*Por Milena Buarque

O presidente da Federação dos Professores de São Paulo, Celso Napolitano, afirmou hoje (22/06) que a qualificação de professores tem sido deficiente no ensino superior privado dominado por grandes corporações, podendo afetar toda a cadeia de formação de profissionais necessários ao país. A afirmação foi feita dentro do cenário de disputa da rede de faculdades da Estácio, uma empresa de educação superior com seus papeis negociados em bolsa de valores, por suas rivais Kroton (a maior instituição de ensino superior privado do mundo, com 1,024 milhão de alunos no Brasil) e a Ser Educacional.

“Cada vez mais um menor número de pessoas vai ter interesse em exercer a profissão de educador. Ou então pessoas com menor qualificação passarão a exercê-la. E isso é muito danoso, principalmente, na formação do ensino básico. As escolas privadas são aquelas que formam um maior número de professores para a rede pública. Se estão formando de maneira inadequada, esses docentes também terão menos condição de ensinar de maneira adequada. Quem perde com isso? A própria formação educacional do país – e o país como um todo”, diz Napolitano.

Depoimento de professora na rede Anhanguera, controlada pela Kroton, confirma tal afirmação: “Nós tínhamos uma expectativa muito grande de melhoria das condições de trabalho. As instituições têm lucrado cada vez mais, mas os investimentos em estrutura física, na figura do professor e na formação básica do aluno têm sido cada vez menor”. O relato é de Paula (nome fictício, a professora preferiu não se identificar temendo represálias) e confirma estudos da Fepesp sobre a lucratividade dos grandes grupos do ensino superior privado.

Em recente estudo sobre a saúde financeira de quatro instituições de ensino superior privado de capital aberto (Anima, Ser, Estácio e Kroton), a Federação divulgou que nos quatro últimos anos, de 2011 a 2015, a receita bruta das empresas cresceu 328%, enquanto as condições de trabalho e os vencimentos dos docentes não avançaram, nem de perto, no mesmo ritmo.

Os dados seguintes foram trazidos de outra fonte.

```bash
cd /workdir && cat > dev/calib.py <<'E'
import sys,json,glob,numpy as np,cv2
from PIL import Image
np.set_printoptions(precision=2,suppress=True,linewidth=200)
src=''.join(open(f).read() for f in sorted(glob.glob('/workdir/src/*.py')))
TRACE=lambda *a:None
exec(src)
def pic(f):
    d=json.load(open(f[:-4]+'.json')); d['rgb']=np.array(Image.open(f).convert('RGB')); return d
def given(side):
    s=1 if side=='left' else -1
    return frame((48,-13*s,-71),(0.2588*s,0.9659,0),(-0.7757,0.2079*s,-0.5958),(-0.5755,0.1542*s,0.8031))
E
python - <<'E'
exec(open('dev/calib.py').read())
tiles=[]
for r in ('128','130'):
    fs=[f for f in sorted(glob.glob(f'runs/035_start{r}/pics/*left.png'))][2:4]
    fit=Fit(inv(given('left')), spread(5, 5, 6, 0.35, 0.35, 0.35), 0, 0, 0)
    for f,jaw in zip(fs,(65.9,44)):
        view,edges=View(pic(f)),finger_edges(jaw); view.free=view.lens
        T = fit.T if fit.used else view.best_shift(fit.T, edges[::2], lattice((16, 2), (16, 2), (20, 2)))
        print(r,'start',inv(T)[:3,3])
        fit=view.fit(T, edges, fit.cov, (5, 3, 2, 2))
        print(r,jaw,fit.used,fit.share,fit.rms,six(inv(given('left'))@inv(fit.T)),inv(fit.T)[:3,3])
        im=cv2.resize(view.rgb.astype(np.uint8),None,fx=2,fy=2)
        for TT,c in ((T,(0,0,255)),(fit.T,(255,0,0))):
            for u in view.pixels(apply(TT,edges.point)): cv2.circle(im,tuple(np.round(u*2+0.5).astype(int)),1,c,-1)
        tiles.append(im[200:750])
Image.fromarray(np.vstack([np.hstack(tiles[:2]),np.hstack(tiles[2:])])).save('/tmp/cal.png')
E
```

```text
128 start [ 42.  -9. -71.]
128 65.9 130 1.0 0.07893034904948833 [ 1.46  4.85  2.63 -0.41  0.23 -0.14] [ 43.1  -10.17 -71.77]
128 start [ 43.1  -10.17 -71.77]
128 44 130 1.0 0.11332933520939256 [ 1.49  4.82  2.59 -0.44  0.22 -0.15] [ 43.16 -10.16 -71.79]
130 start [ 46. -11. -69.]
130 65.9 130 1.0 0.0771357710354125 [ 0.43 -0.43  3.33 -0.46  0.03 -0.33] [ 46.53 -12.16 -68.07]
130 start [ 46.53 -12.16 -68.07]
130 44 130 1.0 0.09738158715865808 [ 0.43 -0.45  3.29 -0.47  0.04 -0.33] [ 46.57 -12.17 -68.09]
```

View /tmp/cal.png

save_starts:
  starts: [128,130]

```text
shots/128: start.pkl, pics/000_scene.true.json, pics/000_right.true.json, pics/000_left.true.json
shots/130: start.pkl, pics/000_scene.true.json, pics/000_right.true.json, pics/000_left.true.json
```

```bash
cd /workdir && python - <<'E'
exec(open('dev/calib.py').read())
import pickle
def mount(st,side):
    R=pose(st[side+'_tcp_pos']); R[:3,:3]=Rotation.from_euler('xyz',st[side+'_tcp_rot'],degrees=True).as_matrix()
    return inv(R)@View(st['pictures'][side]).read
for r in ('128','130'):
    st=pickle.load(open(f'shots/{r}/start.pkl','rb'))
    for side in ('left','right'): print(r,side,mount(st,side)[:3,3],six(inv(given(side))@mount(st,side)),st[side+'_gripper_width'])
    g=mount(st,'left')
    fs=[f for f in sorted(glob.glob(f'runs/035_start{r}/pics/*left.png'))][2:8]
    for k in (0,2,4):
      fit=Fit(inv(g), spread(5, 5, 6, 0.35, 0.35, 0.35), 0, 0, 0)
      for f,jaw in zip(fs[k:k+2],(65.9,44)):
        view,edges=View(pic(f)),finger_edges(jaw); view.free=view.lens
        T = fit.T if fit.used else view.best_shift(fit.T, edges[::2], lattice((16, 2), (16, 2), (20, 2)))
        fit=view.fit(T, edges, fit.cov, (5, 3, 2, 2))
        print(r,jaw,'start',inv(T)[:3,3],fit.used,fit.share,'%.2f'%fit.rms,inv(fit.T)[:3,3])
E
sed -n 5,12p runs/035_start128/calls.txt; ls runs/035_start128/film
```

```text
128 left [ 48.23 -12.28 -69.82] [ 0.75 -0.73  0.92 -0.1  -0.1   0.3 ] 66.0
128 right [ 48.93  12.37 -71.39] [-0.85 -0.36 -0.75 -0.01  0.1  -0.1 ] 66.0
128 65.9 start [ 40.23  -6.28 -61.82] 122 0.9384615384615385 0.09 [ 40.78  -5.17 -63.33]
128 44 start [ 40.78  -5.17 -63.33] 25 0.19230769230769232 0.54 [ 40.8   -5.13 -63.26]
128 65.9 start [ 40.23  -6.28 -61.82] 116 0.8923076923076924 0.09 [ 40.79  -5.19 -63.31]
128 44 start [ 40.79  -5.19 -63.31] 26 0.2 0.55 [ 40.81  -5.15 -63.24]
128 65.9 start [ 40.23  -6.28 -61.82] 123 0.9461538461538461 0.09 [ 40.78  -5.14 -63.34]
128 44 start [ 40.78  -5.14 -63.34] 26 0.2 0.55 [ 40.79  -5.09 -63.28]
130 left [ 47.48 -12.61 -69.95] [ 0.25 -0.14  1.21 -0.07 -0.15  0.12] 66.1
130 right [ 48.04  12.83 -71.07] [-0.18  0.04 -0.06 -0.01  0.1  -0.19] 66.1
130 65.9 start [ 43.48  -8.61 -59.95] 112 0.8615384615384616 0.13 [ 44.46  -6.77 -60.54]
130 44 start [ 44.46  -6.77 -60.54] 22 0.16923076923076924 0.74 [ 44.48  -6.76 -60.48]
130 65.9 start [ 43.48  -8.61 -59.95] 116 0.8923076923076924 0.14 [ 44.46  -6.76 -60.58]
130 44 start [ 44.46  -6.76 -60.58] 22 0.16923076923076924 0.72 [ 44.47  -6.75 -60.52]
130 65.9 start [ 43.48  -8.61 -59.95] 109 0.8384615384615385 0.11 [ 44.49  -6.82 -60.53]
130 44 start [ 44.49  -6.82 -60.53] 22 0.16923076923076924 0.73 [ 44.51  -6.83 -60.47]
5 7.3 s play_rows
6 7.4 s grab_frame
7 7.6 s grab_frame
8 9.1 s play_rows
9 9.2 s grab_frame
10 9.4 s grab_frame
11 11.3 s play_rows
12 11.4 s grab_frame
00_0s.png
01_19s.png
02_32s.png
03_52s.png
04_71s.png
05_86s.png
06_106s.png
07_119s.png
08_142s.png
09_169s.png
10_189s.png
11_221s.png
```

Na visão de Celso Napolitano, dois fatores influenciam o crescimento do ensino superior privado no Brasil: a demanda reprimida e as facilidades de financiamento. “A universalização do ensino médio fez com que um número maior de pessoas estivessem aptas a cursar a universidade. As facilidades em termos de financiamento oferecidas pelo governo federal constituem um segundo fator. Você tem as pessoas dispostas a fazer os cursos, o número de vagas nas federais ainda pequeno e a facilidade do subsídio que propiciou que grupos internacionais viessem para o Brasil e oferecessem cursos a preços convidativos”, explica.

As fusões dos grandes grupos e a elevação de mensalidades acima da inflação fazem da educação superior privada um interessante negócio. “Essas empresas mercantilistas que vêm para o Brasil pouco se preocupam com a qualidade de ensino oferecida. Portanto, pouco investem na qualificação do professor e também procuram diminuir substancialmente o custo fixo. O custo fixo é a mão de obra, ou seja, o salário do docente”, diz Napolitano.

Para a professora da Anhanguera, o descaso é sentido dentro e fora da sala de aula, da ausência de remuneração pelo tempo empregado em correções de provas e trabalhos, por exemplo, à falta de subsídios para participação em congressos. “Como as matrizes curriculares mudam com frequência, o estudo em casa é muito grande. Correção de trabalhos e orientação de TCC demandam um tempo enorme. Esse trabalho praticamente não é remunerado. A solução é o investimento. Oferecer cursos é interessante? Sim, mas precisa de remuneração. Não basta exigir que o professor faça um curso se não há a possibilidade concreta de realizá-lo”, conta.

As declarações de Celso Napolitano e da professora da rede Anhanguera foram parte de entrevista realizada pela rede de TV Novo Tempo, com veiculação prevista para esta semana.